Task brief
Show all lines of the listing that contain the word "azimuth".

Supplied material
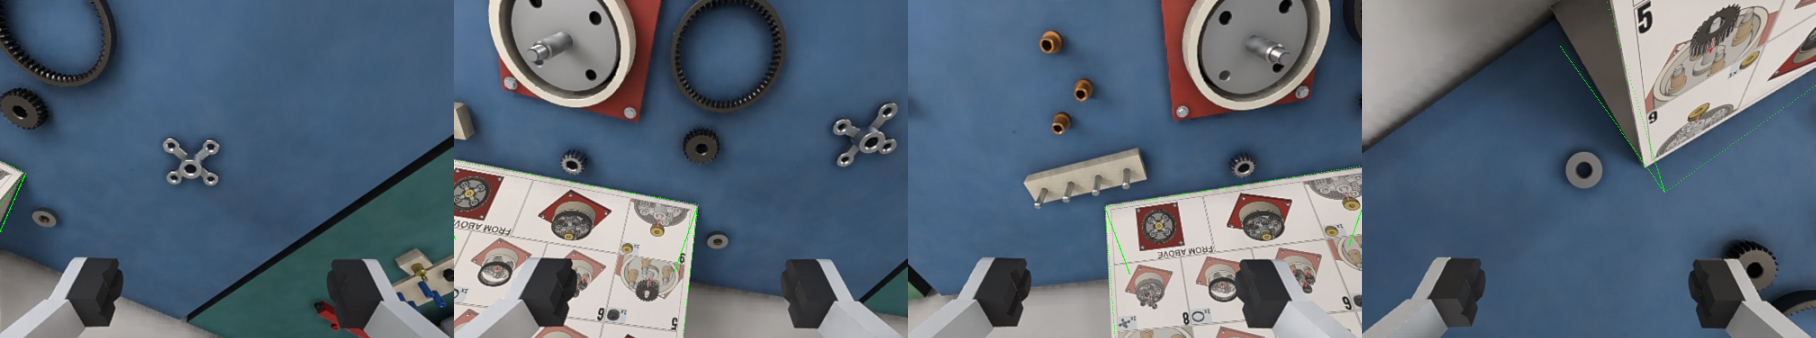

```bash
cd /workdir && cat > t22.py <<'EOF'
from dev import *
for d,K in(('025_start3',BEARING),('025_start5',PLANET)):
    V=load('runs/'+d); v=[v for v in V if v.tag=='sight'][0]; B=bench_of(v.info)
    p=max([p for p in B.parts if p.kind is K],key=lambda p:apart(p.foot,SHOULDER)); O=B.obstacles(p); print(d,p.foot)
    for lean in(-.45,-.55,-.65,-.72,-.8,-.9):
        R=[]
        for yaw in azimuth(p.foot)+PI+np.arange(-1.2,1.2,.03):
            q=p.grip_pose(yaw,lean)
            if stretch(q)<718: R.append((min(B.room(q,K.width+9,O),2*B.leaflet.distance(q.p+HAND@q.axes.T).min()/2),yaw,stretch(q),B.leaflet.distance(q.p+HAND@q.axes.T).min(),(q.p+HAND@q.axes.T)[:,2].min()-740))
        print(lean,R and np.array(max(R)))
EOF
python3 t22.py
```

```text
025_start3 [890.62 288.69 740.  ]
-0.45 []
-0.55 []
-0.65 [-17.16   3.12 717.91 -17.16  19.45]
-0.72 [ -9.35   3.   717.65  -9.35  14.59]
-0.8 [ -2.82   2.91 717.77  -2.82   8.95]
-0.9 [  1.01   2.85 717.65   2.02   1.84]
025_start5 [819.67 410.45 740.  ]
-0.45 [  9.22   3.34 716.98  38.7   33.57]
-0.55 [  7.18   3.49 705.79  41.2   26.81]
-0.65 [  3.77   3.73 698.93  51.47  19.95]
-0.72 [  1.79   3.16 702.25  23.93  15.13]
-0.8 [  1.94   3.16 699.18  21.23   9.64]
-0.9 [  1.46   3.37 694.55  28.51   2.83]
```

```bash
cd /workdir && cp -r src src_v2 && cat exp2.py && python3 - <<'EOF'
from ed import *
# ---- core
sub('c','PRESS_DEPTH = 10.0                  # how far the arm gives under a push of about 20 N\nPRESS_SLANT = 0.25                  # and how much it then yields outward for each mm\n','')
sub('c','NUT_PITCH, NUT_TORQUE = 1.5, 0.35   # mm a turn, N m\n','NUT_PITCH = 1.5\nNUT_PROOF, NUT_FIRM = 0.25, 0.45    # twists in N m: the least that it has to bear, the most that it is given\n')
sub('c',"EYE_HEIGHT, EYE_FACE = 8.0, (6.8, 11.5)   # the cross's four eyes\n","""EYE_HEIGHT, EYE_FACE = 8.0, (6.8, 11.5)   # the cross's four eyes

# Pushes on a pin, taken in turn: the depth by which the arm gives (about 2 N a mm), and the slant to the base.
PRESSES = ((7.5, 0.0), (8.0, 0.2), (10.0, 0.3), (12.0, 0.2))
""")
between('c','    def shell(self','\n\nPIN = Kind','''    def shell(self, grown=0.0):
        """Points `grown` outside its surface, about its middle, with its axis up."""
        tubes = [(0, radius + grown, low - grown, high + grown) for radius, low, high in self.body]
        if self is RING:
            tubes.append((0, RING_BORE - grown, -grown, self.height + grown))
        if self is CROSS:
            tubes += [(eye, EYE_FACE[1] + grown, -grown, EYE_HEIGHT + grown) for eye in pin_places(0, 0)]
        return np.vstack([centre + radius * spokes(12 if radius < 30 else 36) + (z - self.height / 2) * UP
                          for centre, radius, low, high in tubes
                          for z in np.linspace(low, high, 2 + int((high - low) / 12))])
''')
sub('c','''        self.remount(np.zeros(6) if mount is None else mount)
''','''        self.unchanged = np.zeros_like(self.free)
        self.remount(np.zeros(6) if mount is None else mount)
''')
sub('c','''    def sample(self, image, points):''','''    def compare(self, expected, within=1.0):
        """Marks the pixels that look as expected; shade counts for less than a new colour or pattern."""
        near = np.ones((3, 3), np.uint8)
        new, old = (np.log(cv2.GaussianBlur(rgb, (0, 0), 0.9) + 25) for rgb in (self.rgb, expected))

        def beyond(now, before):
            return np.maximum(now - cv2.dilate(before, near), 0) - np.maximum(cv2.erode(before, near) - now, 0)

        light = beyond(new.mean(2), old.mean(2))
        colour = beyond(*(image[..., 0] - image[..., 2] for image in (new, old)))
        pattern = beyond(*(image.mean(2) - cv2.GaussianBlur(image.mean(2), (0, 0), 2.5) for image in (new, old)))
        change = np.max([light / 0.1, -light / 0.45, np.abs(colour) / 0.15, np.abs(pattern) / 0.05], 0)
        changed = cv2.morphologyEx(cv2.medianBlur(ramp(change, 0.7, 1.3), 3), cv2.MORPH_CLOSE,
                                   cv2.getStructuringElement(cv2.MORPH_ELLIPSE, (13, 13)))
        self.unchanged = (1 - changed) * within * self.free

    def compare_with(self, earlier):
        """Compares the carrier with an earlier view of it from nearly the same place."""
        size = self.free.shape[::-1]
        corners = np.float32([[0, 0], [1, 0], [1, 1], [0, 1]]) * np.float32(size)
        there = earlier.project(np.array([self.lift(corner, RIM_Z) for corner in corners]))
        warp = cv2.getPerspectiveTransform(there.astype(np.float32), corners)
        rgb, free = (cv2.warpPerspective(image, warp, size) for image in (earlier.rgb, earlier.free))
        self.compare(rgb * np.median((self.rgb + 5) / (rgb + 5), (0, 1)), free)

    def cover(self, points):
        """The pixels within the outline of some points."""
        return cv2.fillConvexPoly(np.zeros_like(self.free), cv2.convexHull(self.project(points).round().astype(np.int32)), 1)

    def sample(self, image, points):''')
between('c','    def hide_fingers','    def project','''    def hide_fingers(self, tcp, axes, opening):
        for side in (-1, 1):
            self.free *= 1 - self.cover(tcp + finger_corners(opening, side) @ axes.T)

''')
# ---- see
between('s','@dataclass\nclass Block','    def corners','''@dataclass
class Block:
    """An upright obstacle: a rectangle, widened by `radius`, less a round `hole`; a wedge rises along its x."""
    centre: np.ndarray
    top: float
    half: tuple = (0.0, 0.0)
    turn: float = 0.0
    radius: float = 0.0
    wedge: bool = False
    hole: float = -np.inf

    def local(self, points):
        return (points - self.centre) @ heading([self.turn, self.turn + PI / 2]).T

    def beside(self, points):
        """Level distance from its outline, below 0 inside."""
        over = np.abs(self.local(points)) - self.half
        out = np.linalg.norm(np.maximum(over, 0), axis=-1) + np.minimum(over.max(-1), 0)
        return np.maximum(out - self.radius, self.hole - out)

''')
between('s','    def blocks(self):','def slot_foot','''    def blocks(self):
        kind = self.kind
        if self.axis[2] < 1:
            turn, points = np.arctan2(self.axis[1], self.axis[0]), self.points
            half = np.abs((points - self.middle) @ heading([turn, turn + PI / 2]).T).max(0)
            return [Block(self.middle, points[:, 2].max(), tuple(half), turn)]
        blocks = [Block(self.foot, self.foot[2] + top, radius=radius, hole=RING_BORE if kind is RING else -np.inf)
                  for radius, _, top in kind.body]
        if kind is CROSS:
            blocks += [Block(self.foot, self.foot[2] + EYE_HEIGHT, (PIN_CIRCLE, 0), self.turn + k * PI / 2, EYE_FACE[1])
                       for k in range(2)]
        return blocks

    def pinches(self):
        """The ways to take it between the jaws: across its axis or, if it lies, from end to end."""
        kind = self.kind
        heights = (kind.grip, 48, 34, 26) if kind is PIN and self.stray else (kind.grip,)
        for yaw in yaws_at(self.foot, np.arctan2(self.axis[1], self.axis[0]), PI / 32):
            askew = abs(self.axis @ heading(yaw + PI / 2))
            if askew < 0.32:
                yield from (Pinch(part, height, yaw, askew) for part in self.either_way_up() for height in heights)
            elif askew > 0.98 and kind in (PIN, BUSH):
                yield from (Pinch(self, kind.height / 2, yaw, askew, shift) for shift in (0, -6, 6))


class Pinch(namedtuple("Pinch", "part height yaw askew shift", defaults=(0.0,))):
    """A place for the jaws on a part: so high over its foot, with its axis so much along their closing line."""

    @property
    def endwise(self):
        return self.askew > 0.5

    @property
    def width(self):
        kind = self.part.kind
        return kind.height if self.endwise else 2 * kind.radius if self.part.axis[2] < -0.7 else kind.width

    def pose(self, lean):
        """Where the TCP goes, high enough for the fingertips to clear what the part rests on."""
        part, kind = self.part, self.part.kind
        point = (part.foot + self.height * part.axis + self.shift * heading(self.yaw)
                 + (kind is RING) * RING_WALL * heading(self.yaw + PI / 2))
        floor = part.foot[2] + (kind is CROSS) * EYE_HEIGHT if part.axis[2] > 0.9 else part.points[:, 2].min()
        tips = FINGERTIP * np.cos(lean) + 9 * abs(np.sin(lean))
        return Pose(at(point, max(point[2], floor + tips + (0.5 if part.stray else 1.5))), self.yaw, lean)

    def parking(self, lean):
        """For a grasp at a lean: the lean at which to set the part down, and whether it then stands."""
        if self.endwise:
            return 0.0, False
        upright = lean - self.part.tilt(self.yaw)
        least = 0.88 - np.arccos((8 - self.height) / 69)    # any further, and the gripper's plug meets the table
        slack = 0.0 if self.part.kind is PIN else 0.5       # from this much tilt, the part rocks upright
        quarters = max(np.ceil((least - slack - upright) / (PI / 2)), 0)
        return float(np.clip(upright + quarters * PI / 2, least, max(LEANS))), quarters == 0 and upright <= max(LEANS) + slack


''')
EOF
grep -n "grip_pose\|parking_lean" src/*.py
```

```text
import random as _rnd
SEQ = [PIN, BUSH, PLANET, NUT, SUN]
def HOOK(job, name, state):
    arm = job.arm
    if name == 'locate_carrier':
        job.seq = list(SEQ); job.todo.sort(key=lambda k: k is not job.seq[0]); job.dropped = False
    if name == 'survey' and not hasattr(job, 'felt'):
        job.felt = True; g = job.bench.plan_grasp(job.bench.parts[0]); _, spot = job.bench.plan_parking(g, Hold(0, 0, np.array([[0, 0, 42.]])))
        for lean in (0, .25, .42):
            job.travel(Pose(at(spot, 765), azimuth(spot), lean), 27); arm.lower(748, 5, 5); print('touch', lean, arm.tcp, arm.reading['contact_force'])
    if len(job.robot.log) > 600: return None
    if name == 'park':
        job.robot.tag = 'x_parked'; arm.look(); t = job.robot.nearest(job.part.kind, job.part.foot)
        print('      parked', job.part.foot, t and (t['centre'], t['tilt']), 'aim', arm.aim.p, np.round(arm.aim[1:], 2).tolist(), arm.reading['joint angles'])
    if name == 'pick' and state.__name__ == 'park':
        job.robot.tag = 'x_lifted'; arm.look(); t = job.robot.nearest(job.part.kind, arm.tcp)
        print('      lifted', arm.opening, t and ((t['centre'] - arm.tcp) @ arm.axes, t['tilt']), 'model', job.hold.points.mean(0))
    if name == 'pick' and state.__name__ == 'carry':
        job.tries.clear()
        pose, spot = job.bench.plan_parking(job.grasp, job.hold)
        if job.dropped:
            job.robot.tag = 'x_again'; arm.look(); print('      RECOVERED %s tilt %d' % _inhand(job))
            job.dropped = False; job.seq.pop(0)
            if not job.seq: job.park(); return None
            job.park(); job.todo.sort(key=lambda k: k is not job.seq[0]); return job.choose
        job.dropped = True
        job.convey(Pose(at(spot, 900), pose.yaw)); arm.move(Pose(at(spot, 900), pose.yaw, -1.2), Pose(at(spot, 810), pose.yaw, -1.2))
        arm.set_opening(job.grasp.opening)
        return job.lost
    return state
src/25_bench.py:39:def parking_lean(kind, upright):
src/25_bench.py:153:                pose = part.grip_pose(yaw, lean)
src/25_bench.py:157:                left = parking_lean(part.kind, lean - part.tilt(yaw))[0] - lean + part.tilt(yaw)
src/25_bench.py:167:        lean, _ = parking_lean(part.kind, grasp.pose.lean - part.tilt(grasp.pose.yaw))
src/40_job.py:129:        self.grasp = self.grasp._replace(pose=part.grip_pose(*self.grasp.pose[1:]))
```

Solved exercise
        for yaw in azimuth(p.foot)+PI+np.arange(-1.2,1.2,.03):
            job.travel(Pose(at(spot, 765), azimuth(spot), lean), 27); arm.lower(748, 5, 5); print('touch', lean, arm.tcp, arm.reading['contact_force'])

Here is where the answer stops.